The remote village of Chambon-sur-Lignon in southern France has received an unexpected donation of 2 million euros, a fortune for this small hamlet of 2,500 inhabitants.
Austrian Jew Erich Schwam bequeathed his inheritance to the town. The residents of Chambon hid him when he was a child during the Second World War.
Schwam died at the end of December at the age of 90 in Lyon, leaving no relatives behind.
“This really touched us a lot,” Denise Vallat, Culture Assistant, Chambon-sur-Lignon City Hall, told Euronews. “What we also need to know is that it’s the work of a lifetime. It is not a fortune that came just anyhow. And for us that’s very important.”
The deputy mayor and former history professor is trying to reconstruct the life of Schwam, who after the war moved to Lyon to study pharmacy and subsequently got married there.

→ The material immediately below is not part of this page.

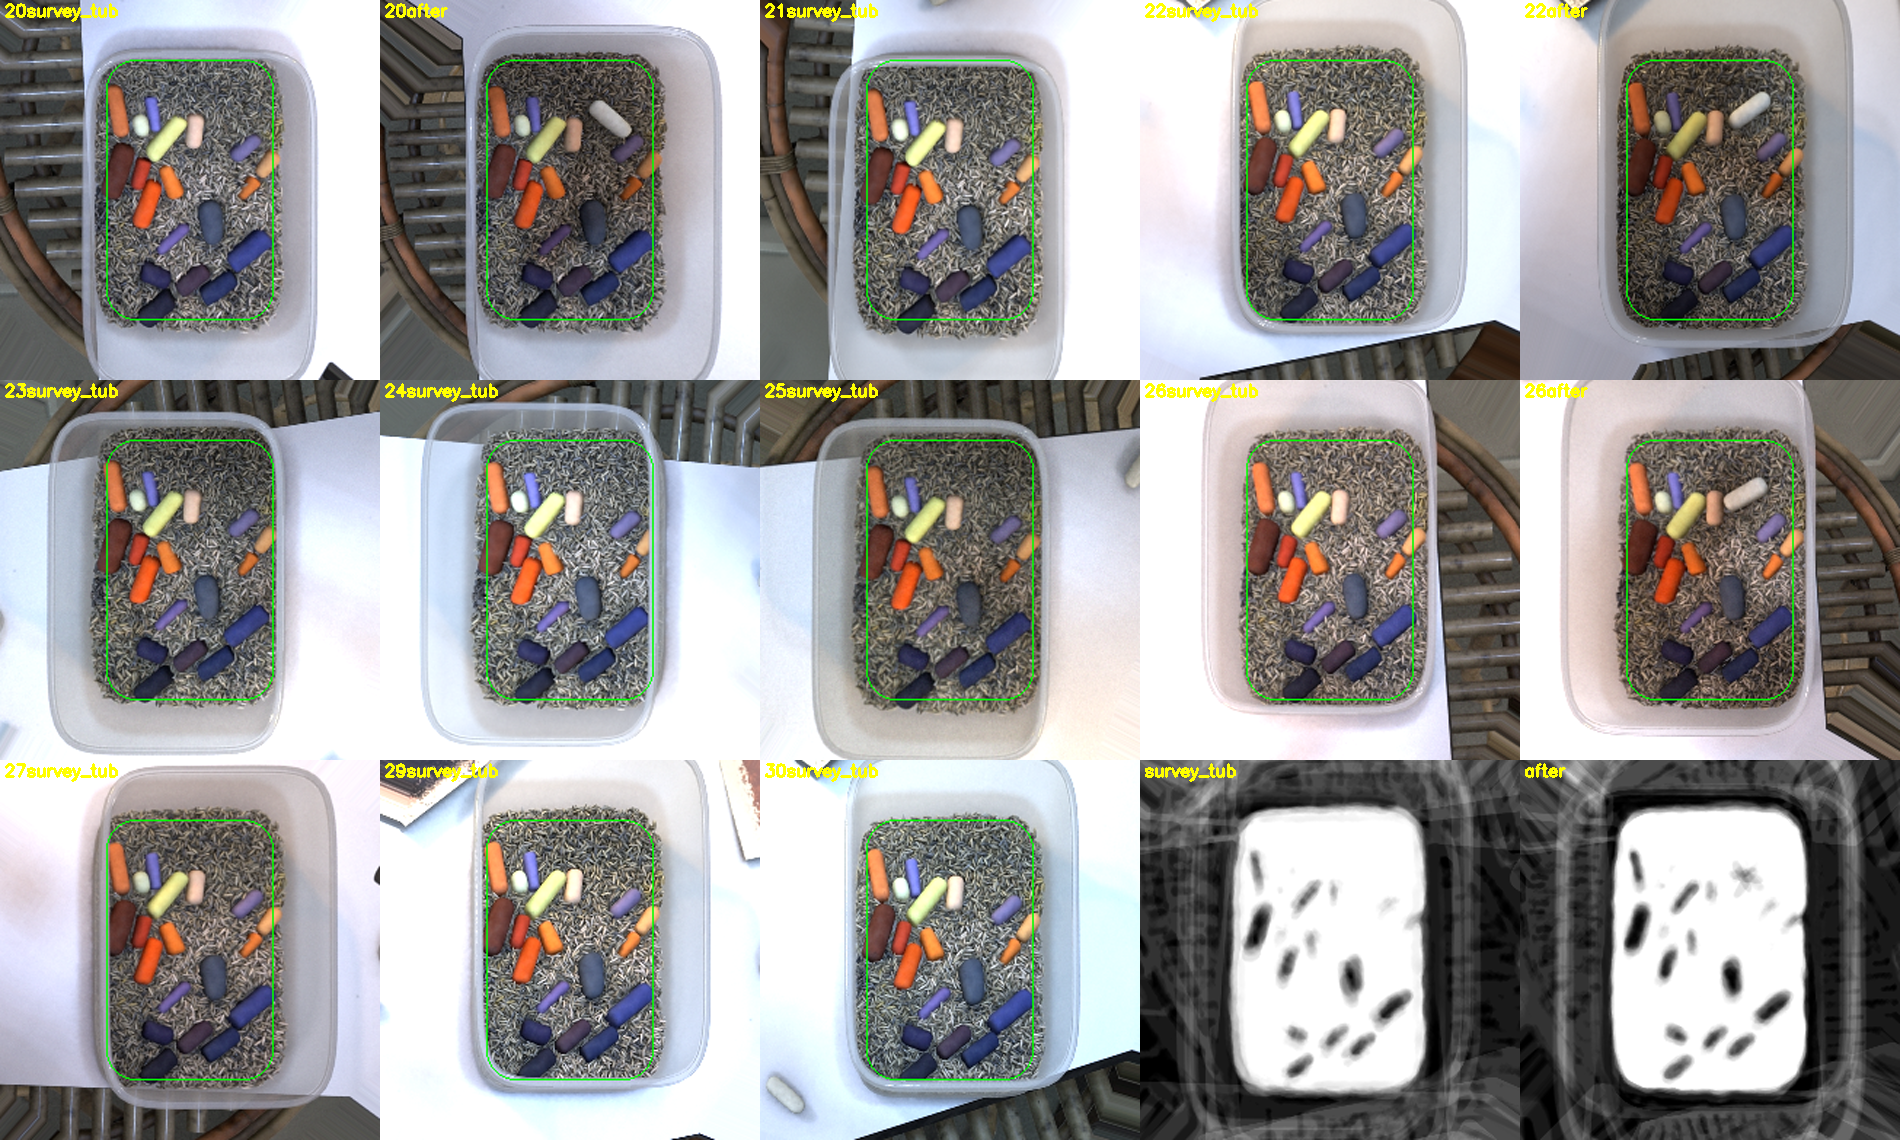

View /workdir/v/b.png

In Chambon sur Lignon, only one person remembers him, Vallet says:
“He first went to the village school. We have the testimony of an old man who was with him at that time. This witness was the son of a couple of teachers. And the young Erich, according to him, often arrived early. He was alone in the schoolyard. And this boy’s parents would tell him to go downstairs and play with him because Erich looked very sad”.
Between 1,500 and 4,000 people, Jews and non-Jews, 30 per cent of whom were children, found refuge in this remote and wooded area of 500 square km, known as the plateau. A region where the tradition of hospitality was strong, between the two wars many holiday homes for city children were built there.

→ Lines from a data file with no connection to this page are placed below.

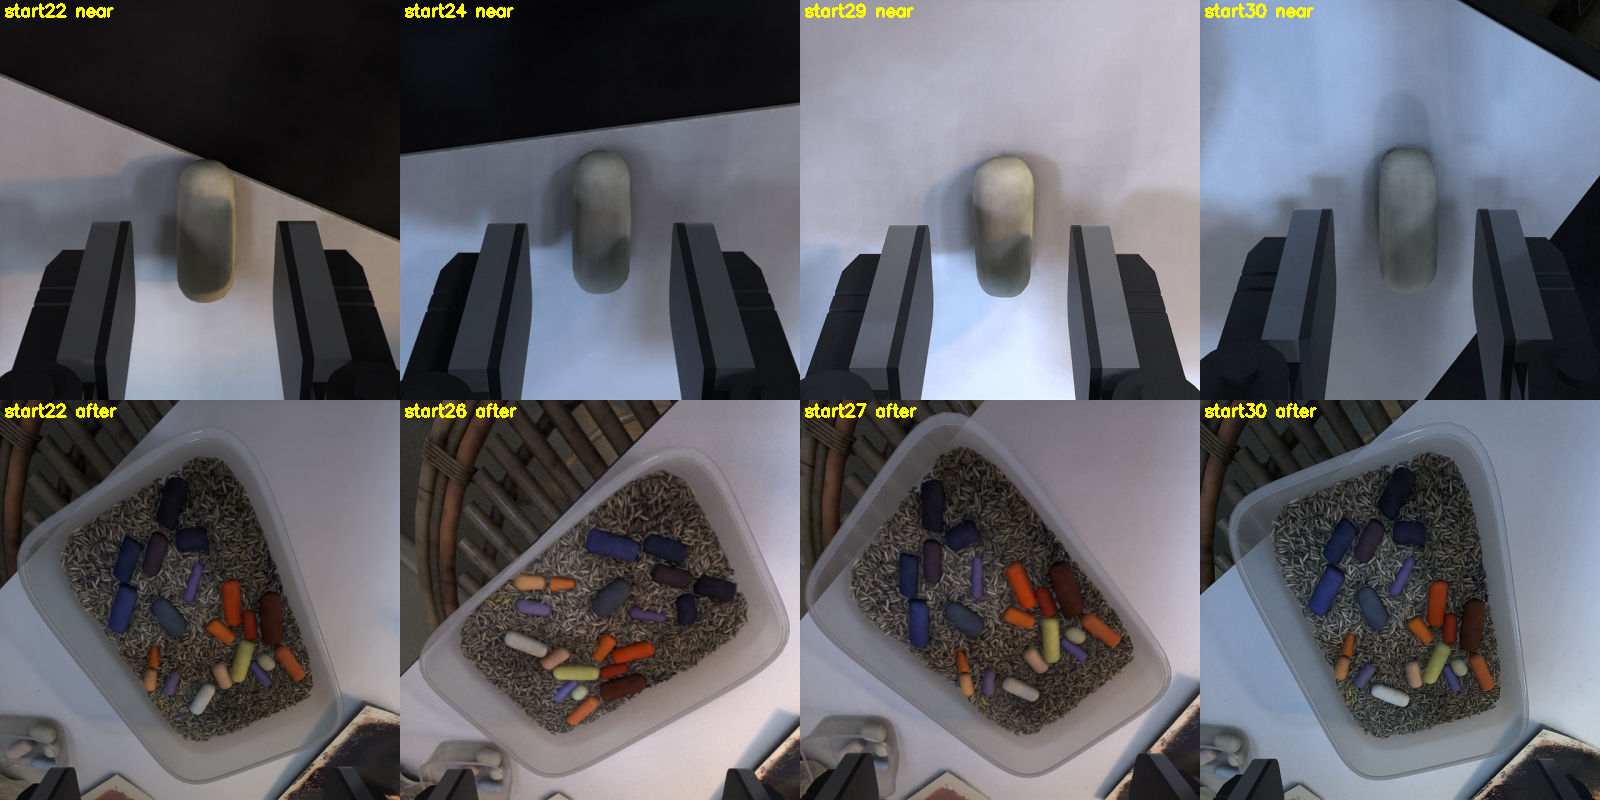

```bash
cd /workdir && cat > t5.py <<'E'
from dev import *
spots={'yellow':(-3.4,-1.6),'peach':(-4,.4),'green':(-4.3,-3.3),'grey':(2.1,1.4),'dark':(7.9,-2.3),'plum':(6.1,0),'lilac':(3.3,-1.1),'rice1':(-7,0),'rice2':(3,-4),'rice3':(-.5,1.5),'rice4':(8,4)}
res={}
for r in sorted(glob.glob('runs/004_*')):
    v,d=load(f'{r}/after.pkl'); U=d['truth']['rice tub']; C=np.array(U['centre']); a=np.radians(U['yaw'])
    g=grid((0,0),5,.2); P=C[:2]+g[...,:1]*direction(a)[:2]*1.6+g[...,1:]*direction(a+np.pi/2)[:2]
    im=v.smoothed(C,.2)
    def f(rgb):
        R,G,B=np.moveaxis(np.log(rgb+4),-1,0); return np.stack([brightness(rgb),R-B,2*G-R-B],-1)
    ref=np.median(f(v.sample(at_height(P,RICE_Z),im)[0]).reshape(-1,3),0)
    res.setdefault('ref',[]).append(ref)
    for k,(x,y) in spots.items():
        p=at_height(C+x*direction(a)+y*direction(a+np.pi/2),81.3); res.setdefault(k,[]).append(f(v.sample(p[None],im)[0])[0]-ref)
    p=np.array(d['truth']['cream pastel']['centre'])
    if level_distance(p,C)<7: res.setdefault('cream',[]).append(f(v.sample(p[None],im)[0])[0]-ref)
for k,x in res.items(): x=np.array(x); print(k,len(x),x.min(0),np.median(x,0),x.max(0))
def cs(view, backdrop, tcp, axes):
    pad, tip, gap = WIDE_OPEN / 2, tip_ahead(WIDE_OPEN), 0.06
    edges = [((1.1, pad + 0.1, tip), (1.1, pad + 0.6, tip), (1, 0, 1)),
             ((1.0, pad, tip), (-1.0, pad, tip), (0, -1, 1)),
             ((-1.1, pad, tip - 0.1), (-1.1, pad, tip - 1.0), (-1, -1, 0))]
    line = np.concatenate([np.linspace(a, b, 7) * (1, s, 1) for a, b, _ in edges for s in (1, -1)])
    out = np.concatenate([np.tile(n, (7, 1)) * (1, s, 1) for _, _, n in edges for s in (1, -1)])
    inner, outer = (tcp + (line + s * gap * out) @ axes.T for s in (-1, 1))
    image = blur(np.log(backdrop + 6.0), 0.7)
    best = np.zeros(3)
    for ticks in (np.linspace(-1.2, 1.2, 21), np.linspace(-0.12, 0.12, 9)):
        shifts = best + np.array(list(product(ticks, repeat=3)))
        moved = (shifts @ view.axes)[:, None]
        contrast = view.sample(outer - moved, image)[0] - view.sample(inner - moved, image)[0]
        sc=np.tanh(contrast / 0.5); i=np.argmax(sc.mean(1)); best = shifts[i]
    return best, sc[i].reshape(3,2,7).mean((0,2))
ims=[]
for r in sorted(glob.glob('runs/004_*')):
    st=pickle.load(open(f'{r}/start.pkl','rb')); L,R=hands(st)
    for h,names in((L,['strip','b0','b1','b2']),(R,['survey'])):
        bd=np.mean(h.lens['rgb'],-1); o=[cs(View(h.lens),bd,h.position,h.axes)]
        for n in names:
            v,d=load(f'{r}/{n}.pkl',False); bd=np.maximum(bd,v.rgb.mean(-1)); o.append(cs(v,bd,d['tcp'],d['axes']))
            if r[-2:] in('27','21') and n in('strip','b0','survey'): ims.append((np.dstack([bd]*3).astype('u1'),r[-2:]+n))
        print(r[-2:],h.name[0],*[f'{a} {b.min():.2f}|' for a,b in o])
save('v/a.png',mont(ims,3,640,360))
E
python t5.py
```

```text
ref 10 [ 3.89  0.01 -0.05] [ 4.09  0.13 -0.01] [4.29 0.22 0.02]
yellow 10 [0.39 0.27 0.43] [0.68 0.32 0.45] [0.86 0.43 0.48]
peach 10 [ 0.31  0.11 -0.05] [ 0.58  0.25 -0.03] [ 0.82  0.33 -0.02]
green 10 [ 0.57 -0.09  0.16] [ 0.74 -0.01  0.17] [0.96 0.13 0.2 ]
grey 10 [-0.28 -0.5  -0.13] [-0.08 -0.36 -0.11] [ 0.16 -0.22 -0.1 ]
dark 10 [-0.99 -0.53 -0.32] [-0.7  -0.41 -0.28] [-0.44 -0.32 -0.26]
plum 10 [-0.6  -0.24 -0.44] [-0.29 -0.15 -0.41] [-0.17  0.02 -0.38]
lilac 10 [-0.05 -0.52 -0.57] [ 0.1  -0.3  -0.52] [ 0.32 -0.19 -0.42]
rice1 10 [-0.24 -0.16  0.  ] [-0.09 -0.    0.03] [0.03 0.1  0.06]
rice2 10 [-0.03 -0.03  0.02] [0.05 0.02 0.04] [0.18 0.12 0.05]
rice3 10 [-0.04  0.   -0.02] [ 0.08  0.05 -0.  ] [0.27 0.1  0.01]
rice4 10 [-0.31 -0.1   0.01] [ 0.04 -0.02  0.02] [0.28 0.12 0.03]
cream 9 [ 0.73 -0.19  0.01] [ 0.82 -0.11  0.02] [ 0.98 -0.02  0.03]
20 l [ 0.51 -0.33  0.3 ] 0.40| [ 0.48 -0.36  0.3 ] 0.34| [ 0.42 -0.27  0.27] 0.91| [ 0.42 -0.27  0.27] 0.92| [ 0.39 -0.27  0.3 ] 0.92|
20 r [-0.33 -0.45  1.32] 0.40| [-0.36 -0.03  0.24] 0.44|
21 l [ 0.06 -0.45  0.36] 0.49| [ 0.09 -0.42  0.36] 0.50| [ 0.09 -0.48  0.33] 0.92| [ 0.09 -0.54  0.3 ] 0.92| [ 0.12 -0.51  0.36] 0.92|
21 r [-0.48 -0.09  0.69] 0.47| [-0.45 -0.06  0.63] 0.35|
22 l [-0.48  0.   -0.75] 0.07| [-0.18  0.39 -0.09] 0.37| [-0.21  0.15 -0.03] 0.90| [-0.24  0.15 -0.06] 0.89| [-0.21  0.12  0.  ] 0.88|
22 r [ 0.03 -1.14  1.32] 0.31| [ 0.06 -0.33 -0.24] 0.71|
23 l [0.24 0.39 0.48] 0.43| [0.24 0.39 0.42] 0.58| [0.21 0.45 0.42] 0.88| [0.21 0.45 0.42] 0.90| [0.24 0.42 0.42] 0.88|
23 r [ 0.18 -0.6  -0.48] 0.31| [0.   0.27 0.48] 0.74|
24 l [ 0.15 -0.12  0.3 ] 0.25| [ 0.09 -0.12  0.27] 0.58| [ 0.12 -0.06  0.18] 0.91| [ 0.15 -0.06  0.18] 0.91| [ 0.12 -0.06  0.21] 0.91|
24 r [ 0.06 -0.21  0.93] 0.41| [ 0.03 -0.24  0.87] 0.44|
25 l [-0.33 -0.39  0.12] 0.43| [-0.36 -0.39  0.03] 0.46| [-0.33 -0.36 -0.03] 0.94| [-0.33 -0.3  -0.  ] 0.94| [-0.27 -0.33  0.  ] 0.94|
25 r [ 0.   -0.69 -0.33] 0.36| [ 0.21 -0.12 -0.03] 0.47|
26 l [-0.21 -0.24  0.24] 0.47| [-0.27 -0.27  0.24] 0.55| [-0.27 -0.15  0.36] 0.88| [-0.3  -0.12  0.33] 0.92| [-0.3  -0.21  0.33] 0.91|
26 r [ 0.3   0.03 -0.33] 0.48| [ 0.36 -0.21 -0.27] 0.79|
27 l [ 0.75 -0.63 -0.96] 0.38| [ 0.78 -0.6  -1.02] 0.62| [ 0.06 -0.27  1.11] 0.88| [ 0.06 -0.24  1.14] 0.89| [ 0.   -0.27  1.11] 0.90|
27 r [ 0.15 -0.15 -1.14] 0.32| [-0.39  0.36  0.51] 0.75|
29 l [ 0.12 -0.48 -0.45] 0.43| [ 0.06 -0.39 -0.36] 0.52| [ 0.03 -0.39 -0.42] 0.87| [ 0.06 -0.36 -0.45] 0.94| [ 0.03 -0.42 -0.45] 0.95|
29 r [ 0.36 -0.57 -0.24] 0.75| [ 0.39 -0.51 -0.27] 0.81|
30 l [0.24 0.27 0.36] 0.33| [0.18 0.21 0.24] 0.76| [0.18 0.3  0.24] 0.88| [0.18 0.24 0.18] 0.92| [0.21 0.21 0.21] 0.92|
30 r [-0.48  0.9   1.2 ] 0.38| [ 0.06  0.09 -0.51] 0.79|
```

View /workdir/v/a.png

Floriane Barbier is in charge of Chambon-sur-Lignon memorial plateau.
“There are several elements, the two main ones are first of all a protective geography, the countryside, the mountains, the isolation of the big cities and then there is also the presence of Protestantism which is a religion that has a history of persecution in France. And so protestants understood what the Jews were experiencing at the end of the 1930s and in the 1940s.”
The whole area of the plateau received an extremely rare diploma from Israel awarded by the Yad Vashem memorial in 1990, which it shares with another village in the Netherlands.
As for Erich Schwam’s 2 million euros, which represents two-thirds of the municipality’s annual budget, the money will be used for youth projects and development, as he directly requested.